中津川市/古文献アーカイブ

中津川市史 中巻Ⅱ

第五編 近世(二) -関ヶ原戦から明治維新まで-

第六章 宿・交通

第九節 脇往還

三 参詣道

龍泉寺道の呼称と道筋については、阿木広岡の今井家所蔵の文書が詳しい。今井家文書は頭書に広岡新田及び大野新田の成立の過程と馬草山、岩村城内普請の木材搬出場所等が記されている。
 龍泉寺道と名付ける由来について、「広岡新田の内、本道は龍泉寺道である。岩村より中津へ出て木曽へ行く通りである。龍泉寺道と謂うことは、龍泉寺観音堂の観音を別当阿木村山野田の浄光院に預って置き、毎年二月の初午に別当浄光院が観音のお供をして龍泉寺観音堂へ行き、祭事を行なった。この日は人馬の参詣が多く、その日の内にお帰りになった。この道を龍泉寺通と謂う。

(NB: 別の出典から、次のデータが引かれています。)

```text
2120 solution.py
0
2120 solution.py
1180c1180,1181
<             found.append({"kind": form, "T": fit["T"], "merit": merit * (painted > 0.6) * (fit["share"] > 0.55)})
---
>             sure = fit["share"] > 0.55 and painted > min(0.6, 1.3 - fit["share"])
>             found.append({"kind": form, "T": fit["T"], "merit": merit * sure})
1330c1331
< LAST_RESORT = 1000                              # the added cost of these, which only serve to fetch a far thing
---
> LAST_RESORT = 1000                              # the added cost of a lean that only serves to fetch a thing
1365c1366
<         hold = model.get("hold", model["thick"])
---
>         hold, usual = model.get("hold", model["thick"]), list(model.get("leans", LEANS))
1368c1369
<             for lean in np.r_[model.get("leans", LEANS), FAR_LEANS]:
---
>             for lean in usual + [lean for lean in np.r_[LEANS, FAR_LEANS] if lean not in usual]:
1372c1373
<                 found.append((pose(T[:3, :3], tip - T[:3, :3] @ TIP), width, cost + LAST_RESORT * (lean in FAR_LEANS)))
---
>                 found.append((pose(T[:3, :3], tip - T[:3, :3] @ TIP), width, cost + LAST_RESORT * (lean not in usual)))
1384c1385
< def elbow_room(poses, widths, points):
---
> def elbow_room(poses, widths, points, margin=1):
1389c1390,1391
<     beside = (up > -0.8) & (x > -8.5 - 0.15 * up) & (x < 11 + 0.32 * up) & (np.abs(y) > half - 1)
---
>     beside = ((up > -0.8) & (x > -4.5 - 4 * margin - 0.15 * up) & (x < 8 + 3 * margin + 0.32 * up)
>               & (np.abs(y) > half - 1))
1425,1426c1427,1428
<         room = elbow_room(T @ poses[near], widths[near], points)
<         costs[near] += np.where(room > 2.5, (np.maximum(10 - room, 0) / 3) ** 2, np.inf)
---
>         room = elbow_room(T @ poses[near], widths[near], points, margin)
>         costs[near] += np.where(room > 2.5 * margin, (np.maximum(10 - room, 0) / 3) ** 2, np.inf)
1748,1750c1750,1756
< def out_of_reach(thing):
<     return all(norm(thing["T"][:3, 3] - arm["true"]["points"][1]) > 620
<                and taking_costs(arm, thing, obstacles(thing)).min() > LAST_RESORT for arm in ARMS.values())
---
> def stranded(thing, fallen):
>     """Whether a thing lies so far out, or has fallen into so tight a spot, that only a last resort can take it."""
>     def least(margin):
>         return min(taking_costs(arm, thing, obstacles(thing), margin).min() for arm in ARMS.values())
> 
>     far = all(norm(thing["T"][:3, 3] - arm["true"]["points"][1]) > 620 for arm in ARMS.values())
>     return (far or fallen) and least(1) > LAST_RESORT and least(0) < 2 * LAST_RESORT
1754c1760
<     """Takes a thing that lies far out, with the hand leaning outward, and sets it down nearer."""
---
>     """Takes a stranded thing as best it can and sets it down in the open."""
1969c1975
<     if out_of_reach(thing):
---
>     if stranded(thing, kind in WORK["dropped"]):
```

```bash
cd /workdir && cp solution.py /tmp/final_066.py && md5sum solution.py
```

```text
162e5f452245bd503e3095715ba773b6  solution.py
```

」とある。
 続いて詳細な道筋が記してあるので地図(Ⅵ-152図)を加えて述べる。
  阿木村の内 山野田浄光院より山野田富士千間之森の前を通り 真原熊野権現之森の前を通り 根木屋坂を下り 根木屋橋を越え 大根木観音堂の前を通り 梅本坊の門前をこし わらび野の山之神之森の北をのぼり 渡場へ出て 滝ヶ沢をこし 室ヶ沢を越し押ノ沢原を上まで登り 平四郎屋敷の東を通り 木戸ヶ入川を渡り 馬籠(ばろう)川をこし、清水平右衛門屋敷の前をのぼりたたきを通り 傅太平西之麓を通り 古屋敷にて越沢川をこし 大柳平を横に通り 松沢川を越し 右衛門平 土岐明神の前を通り 安気野原 屛風岩の前を通り 朴沢川をこし 与作新田の中を通り腰掛岩の前をこし 血洗之池の北の畔をのぼり 神明之森の中をのぼり 甘露ヶ峯息次清水を通り 龍泉寺馬場に出て観音堂である 是れが龍泉寺道であり この村の古道である。

Ⅵ-152 龍泉寺道道筋

 中津川から龍泉寺への道は、中山道を駒場で中津川に沿って上り、国道一九号線バイパスで京田用水の東側の道を南へすすみ、福昌寺の裏辺りで坂を上り、通称美山街道へ出る。斧戸の諏訪神社の東の谷を渡り、山の斜面を西へ登って根の上へ出る今の山道である。